That a certain amount of labor must be engaged in goes without saying. Human beings have to live and it requires work to supply the resources of life. Even if we insist that the interests connected with getting a living are only material and hence intrinsically lower than those connected with enjoyment of time released from labor, and even if it were admitted that there is something engrossing and insubordinate in material interests which leads them to strive to usurp the place belonging to the higher ideal interests, this would not—barring the fact of socially divided classes—lead to neglect of the kind of education which trains men for the useful pursuits. It would rather lead to scrupulous care for them, so that men were trained to be efficient in them and yet to keep them in their place; education would see to it that we avoided the evil results which flow from their being allowed to flourish in obscure purlieus of neglect. Only when a division of these interests coincides with a division of an inferior and a superior social class will preparation for useful work be looked down upon with contempt as an unworthy thing: a fact which prepares one for the conclusion that the rigid identification of work with material interests, and leisure with ideal interests is itself a social product. The educational formulations of the social situation made over two thousand years ago have been so influential and give such a clear and logical recognition of the implications of the division into laboring and leisure classes, that they deserve especial note. According to them, man occupies the highest place in the scheme of animate existence. In part, he shares the constitution and functions of plants and animals—nutritive, reproductive, motor or practical. The distinctively human function is reason existing for the sake of beholding the spectacle of the universe. Hence the truly human end is the fullest possible of this distinctive human prerogative. The life of observation, meditation, cogitation, and speculation pursued as an end in itself is the proper life of man. From reason moreover proceeds the proper control of the lower elements of human nature—the appetites and the active, motor, impulses. In themselves greedy, insubordinate, lovers of excess, aiming only at their own satiety, they observe moderation—the law of the mean—and serve desirable ends as they are subjected to the rule of reason.

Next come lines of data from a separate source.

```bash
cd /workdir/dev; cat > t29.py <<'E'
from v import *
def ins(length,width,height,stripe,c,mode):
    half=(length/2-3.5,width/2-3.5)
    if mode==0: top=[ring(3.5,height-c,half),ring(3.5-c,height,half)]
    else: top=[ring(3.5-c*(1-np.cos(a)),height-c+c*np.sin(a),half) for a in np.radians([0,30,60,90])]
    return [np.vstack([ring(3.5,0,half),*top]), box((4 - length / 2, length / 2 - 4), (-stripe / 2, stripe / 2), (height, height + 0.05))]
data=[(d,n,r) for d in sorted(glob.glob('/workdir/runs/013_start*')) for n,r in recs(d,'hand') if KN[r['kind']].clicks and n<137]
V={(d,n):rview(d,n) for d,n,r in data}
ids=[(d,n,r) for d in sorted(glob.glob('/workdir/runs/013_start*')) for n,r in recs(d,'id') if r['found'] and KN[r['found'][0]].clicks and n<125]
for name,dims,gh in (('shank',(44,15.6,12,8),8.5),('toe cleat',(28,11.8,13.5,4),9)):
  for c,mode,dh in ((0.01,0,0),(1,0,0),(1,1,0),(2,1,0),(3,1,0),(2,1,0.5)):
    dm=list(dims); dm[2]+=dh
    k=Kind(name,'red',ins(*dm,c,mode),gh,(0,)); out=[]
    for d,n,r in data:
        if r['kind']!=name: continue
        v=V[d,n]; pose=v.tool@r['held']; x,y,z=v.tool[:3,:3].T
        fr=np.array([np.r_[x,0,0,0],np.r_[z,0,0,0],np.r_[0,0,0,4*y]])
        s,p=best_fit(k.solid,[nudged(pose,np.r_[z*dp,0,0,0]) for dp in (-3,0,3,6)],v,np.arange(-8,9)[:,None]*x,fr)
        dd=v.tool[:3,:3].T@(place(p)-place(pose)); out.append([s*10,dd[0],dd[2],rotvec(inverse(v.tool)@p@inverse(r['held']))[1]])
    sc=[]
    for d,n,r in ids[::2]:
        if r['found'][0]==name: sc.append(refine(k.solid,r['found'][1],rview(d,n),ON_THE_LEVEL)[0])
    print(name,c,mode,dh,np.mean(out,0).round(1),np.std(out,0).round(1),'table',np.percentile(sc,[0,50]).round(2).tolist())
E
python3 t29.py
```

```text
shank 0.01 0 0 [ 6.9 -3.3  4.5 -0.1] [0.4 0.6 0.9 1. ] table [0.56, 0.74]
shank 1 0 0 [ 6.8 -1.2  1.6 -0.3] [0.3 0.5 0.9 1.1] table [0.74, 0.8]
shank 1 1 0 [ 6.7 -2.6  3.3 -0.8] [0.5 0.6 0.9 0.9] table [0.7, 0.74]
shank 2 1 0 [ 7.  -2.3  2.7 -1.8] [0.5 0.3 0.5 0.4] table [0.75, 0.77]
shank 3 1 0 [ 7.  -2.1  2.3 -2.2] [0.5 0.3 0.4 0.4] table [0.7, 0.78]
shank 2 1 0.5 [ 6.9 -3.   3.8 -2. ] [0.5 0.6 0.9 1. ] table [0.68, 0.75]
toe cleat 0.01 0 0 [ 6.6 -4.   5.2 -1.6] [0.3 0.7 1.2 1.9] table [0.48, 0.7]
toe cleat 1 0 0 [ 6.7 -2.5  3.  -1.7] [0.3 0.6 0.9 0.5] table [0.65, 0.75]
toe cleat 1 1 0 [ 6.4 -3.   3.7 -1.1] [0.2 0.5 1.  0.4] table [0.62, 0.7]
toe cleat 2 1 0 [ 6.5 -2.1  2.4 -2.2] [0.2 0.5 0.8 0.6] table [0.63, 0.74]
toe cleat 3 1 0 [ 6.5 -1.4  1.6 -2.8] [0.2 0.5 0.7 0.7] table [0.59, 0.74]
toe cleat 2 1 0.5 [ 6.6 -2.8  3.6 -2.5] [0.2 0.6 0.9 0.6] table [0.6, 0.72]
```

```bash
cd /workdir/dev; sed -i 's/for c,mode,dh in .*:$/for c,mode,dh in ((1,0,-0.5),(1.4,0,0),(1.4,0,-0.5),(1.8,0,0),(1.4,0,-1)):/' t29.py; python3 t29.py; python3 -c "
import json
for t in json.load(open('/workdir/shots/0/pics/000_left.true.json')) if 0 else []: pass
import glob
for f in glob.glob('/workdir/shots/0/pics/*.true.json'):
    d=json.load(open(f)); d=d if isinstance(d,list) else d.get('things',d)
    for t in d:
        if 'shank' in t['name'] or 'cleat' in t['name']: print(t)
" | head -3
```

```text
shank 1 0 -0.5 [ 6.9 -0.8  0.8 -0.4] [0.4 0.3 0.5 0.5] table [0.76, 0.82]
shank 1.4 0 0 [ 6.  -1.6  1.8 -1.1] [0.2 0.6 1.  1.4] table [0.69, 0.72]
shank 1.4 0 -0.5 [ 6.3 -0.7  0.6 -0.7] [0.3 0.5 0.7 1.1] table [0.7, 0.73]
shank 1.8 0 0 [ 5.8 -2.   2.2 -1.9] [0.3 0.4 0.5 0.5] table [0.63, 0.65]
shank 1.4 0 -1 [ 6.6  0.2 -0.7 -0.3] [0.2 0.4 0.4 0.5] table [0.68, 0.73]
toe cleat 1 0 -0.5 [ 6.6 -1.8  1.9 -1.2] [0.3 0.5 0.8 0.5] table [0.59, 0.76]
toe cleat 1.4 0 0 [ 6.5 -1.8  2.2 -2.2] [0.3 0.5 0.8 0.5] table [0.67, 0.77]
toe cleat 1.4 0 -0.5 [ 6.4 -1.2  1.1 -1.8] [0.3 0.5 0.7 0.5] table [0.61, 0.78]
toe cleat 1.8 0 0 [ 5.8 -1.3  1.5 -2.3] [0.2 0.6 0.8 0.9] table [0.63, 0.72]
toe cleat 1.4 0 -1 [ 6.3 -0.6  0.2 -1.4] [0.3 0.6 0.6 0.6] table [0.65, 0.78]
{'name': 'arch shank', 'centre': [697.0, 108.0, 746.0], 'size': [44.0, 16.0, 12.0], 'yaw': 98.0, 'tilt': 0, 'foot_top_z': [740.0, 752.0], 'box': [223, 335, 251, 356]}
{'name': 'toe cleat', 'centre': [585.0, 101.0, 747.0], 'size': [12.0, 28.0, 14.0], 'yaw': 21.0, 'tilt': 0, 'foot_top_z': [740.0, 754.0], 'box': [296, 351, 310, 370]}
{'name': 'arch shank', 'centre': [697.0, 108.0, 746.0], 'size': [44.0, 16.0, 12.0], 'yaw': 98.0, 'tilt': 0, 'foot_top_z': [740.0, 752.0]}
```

Such is the situation as an affair of theoretical psychology and as most adequately stated by Aristotle. But this state of things is reflected in the constitution of classes of men and hence in the organization of society. Only in a comparatively small number is the function of reason capable of operating as a law of life. In the mass of people, vegetative and animal functions dominate. Their energy of intelligence is so feeble and inconstant that it is constantly overpowered by bodily appetite and passion. Such persons are not truly ends in themselves, for only reason constitutes a final end. Like plants, animals and physical tools, they are means, appliances, for the attaining of ends beyond themselves, although unlike them they have enough intelligence to exercise a certain discretion in the execution of the tasks committed to them. Thus by nature, and not merely by social convention, there are those who are slaves—that is, means for the ends of others. 1 The great body of artisans are in one important respect worse off than even slaves. Like the latter they are given up to the service of ends external to themselves; but since they do not enjoy the intimate association with the free superior class experienced by domestic slaves they remain on a lower plane of excellence. Moreover, women are classed with slaves and craftsmen as factors among the animate instrumentalities of production and reproduction of the means for a free or rational life.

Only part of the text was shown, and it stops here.